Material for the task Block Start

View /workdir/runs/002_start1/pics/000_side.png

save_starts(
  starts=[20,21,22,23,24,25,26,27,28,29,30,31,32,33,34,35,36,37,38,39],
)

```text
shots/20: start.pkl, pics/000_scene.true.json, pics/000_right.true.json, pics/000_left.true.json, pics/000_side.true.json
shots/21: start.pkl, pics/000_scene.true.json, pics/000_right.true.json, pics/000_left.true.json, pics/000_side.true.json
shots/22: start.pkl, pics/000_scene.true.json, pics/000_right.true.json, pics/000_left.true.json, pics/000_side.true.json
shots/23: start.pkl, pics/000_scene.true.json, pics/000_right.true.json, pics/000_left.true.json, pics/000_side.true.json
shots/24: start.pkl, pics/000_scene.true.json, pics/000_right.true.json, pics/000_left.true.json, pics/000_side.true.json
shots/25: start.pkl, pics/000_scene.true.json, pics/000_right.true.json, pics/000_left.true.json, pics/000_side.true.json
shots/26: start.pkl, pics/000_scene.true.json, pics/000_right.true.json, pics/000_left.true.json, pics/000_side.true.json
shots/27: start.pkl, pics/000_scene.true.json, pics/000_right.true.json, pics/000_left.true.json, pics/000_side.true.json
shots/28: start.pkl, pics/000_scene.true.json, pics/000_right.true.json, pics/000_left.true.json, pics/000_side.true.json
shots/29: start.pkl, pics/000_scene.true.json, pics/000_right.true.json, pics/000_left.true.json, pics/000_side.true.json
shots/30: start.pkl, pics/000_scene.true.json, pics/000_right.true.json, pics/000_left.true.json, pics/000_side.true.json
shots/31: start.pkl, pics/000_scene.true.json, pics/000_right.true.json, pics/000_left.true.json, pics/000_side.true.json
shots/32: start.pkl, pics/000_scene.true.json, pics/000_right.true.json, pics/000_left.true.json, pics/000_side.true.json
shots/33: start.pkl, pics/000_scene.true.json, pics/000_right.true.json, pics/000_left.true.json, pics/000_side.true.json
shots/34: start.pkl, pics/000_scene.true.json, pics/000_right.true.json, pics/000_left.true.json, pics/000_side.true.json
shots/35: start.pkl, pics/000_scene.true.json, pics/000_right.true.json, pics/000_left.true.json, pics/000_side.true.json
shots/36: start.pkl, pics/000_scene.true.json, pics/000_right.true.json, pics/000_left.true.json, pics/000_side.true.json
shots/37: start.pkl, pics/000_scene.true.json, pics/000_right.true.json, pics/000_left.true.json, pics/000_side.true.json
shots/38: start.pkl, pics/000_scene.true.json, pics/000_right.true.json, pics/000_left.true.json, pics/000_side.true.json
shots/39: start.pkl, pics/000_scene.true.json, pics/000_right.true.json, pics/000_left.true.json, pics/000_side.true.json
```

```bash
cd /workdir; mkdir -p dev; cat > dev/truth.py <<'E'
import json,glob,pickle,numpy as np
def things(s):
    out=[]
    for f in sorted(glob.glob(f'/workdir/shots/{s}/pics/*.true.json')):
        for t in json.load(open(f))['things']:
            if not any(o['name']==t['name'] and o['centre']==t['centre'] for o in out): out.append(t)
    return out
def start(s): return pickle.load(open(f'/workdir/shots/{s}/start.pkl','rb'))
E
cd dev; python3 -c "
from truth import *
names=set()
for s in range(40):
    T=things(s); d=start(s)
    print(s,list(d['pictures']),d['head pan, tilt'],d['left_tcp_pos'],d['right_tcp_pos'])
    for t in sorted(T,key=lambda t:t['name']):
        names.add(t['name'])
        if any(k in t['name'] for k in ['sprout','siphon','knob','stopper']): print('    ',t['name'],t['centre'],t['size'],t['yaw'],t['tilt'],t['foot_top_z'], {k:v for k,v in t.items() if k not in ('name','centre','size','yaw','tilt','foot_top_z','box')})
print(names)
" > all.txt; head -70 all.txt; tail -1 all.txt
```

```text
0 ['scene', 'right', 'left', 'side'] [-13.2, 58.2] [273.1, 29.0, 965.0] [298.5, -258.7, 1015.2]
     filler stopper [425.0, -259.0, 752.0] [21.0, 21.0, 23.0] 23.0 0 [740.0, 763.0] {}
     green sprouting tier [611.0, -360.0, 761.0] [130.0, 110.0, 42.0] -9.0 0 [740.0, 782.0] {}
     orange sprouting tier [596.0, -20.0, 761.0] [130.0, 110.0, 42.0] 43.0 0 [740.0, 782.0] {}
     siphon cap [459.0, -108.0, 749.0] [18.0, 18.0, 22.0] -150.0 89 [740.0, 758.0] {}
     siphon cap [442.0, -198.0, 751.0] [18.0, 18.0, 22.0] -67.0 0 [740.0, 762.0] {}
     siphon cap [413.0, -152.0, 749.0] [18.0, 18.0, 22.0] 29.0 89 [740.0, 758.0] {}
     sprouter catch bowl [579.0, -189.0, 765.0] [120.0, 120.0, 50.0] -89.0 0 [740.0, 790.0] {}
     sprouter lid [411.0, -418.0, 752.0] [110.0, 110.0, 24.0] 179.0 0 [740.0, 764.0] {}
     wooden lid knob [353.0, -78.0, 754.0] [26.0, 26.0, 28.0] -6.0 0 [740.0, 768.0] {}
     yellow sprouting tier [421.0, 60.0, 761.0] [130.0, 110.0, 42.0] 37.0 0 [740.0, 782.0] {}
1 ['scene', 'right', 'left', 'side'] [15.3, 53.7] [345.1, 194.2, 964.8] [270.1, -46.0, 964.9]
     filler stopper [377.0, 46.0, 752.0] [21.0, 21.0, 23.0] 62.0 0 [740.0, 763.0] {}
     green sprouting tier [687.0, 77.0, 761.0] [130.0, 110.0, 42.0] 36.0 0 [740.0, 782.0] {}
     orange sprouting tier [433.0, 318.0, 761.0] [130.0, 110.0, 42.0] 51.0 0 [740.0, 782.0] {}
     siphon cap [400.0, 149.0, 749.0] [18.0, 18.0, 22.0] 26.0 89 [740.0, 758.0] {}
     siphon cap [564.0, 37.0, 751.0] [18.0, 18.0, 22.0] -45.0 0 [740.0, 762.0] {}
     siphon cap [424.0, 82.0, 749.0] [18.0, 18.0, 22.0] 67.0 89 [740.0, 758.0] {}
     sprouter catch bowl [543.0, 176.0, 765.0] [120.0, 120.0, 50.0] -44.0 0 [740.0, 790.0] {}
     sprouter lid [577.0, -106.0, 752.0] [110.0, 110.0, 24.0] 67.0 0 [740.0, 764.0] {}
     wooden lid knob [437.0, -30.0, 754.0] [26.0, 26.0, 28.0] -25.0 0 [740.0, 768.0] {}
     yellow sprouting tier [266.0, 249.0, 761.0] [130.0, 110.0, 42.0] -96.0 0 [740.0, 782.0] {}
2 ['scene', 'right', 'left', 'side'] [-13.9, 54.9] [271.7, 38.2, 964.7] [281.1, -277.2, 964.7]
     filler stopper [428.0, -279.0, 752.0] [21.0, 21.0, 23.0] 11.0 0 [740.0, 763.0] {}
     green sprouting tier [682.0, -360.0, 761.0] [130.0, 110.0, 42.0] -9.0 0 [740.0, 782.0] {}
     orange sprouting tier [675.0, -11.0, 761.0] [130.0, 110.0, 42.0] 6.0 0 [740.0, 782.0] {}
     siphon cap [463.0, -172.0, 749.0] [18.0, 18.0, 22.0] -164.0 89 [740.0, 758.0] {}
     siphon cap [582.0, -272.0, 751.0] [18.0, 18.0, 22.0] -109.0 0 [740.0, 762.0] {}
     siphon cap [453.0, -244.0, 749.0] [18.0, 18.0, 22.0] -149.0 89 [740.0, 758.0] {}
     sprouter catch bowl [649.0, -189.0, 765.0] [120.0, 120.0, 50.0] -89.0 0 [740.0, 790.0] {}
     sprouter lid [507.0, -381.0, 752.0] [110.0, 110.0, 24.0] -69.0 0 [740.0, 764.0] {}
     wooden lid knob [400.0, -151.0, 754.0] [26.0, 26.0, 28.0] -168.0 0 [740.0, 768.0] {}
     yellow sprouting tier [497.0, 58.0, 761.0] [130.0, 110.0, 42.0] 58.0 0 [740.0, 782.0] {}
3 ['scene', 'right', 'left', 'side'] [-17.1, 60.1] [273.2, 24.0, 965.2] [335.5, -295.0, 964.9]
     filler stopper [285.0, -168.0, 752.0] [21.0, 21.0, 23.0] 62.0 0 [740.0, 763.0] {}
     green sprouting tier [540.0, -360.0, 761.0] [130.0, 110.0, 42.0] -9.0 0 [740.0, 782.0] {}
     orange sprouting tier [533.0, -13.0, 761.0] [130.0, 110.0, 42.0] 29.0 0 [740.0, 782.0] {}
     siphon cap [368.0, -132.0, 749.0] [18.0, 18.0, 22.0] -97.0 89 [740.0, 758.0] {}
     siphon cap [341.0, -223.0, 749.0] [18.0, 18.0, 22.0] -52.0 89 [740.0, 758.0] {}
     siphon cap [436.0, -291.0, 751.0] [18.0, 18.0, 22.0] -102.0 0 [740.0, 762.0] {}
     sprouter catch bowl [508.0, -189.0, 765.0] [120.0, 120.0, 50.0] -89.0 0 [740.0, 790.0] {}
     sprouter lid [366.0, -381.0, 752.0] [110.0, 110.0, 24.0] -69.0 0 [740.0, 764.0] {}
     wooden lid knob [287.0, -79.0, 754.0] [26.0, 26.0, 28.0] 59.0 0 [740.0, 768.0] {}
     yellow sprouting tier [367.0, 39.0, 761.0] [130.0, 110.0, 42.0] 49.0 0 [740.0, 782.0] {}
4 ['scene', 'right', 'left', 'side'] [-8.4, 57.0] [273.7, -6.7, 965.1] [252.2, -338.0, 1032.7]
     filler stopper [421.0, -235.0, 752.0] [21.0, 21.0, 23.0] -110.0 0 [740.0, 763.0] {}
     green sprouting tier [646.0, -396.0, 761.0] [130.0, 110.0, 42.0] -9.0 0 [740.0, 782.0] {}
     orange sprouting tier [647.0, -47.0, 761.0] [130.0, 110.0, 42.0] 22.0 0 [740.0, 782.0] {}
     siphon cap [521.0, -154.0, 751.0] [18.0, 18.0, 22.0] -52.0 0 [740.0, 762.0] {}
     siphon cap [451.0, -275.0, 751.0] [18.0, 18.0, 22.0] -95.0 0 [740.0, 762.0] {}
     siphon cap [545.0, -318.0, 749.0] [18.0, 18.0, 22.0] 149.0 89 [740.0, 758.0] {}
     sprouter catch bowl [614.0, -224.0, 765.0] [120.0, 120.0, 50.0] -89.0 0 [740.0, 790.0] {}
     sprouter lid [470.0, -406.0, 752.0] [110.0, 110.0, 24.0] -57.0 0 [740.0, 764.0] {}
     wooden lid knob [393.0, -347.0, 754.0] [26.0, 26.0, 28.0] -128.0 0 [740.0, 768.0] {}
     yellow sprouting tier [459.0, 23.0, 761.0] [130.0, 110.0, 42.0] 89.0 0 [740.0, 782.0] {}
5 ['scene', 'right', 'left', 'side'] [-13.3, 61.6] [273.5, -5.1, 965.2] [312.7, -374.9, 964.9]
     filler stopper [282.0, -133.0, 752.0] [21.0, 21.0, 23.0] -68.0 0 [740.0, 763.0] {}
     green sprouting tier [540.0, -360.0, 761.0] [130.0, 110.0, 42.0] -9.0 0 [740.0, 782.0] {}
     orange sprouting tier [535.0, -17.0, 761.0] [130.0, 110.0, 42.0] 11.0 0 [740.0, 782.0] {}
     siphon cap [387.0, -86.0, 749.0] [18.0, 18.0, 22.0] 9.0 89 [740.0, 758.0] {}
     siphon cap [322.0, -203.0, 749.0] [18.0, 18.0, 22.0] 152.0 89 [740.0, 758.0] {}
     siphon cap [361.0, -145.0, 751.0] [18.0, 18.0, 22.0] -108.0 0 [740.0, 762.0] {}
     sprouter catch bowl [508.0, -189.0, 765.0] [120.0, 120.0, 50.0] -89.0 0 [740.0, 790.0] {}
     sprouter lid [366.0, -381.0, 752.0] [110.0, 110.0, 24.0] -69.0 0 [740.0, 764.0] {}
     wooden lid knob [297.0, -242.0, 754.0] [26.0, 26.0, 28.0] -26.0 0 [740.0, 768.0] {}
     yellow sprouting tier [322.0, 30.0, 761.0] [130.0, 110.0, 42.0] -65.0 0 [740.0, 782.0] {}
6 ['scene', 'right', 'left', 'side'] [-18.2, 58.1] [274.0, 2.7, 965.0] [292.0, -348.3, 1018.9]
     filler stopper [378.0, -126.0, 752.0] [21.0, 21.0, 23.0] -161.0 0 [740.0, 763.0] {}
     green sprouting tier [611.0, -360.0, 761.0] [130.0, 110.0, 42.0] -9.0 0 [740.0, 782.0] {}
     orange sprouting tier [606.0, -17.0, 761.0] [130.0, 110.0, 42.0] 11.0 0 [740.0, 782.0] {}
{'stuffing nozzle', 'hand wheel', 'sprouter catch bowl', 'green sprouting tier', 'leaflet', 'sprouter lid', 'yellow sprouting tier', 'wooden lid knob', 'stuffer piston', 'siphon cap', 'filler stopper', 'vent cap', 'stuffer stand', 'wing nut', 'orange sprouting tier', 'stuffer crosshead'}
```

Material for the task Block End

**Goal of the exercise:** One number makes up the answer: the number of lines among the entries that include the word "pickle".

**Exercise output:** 2